Tesia Lin is a master’s student at the University of Wyoming characterizing pathogens in bighorn sheep pneumonia. She hopes to pursue a career which encourages interdisciplinary and intercultural research at the forefront of ecology and conservation. This story was supported by a grant through Wyoming EPSCoR and the National Science Foundation. 

3 Comments

  1. Jack A Berger

    This is an interesting article about beaver and their use of dams to change the flow of streams. It is true that beaver dams slow the water, store the sediment and raise the water table. However, it is important to recognize that a beaver dam has a life cycle. Every beaver dam is going to fail at some point.
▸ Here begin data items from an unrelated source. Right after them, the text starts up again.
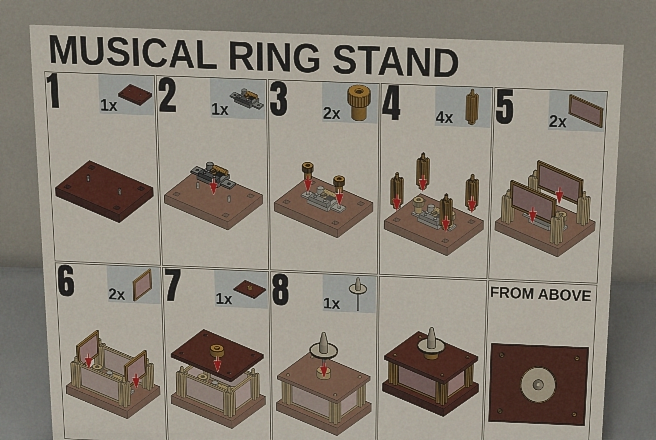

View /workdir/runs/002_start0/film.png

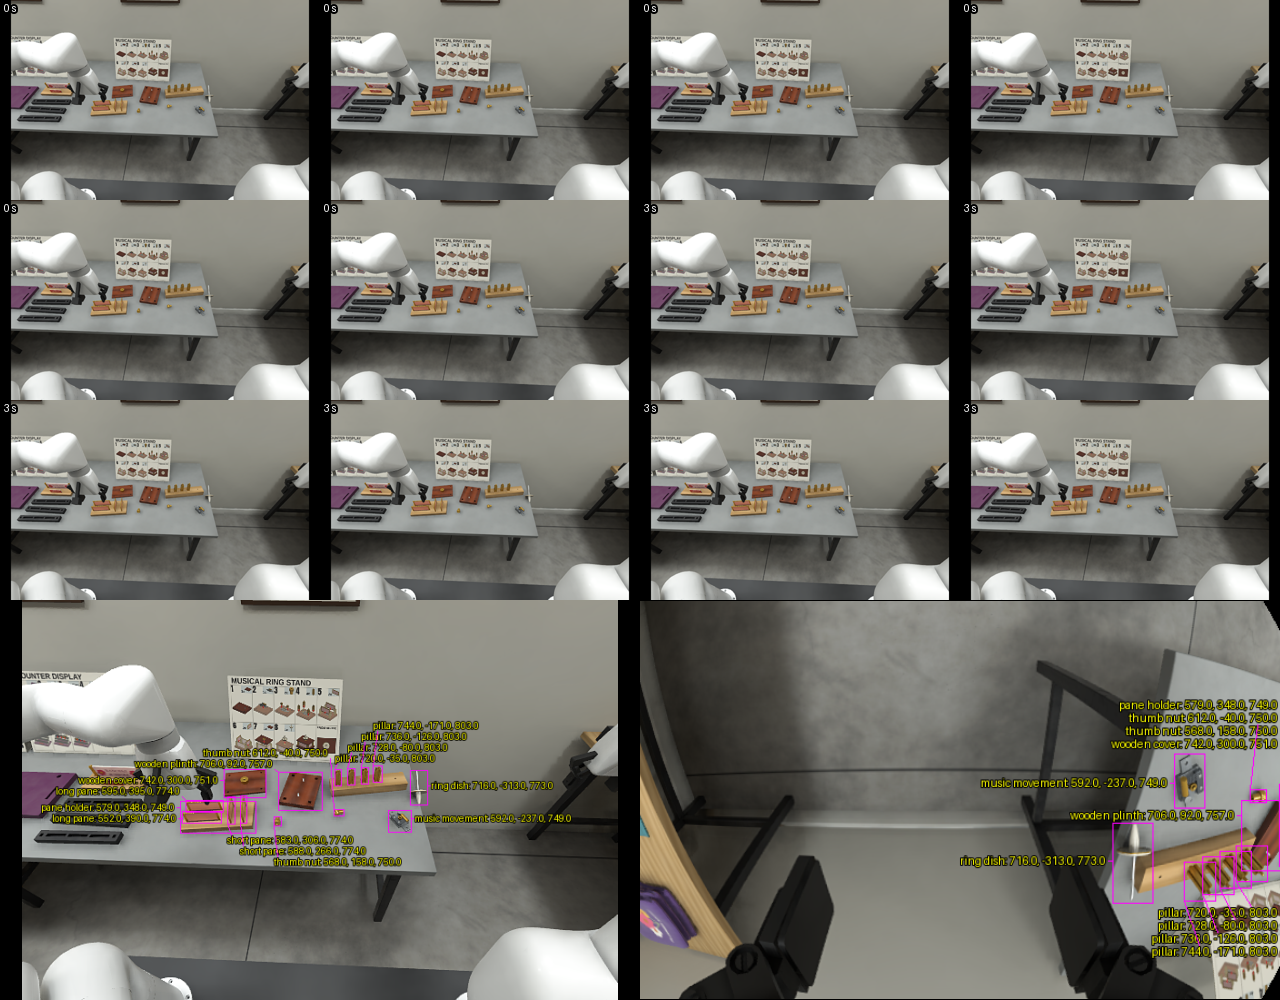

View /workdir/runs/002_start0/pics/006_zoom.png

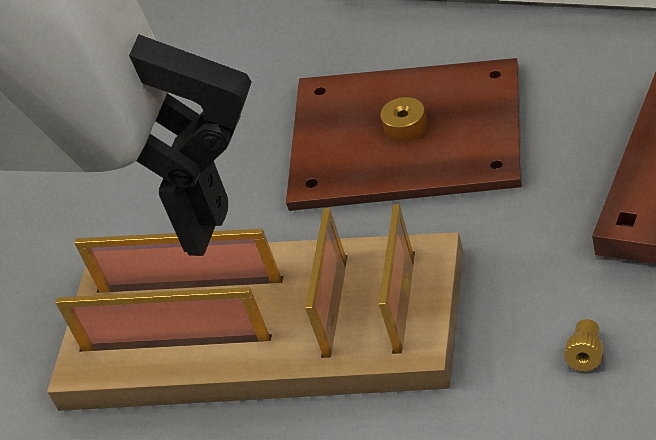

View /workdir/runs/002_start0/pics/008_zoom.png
There will be cut banks where sediment was stored and the bank storage is released down stream which causes the vegetation to change back to less water tolerant varieties like it was previous to the beaver dam being built. Thus, the life cycle of the beaver dam is complete. I have many pictures documenting this.
    It is hard to tell from the pictures in the article, showing the degraded stream, but it is very likely this was caused by beaver dams failing. Portions of some of the old dams sod in from the sediment and high water table and are very hard to recognize. Again, I have photo documentation of this.
    Dr. Quentin Skinner, Professor Emeritus at the University of Wyoming is the one that made me realize that there is a life cycle to beaver dams. He pointed out that many people like to talk about stream slowing and water storage of a beaver dam, without acknowledging “the rest of the story.”
    Dr. Skinner and others authored a book, “Wyoming Watersheds and Riparian Zones” that explains more about the function of beaver dams. From building of the dam and storage of water and sediment to the failing of the dams and the scar that exists until a new dam is built in the future.
    Beaver dam analogs are mentioned in the article. As far as I know they are new enough that nobody probably knows how they will fail, but they will at some point. I doubt they will blow out in the center like so many of my pictures of beaver dam failures. I would guess that once it is full of sediment the water will either cut around one end of it or the water spilling over it will create a head cut behind the structure allowing it to fail.
    I believe that beaver definitely have a place in the ecosystem and have many benefits for a stream system. I just want people to recognize it is not all water slowing, water and sediment storage, and lush vegetation.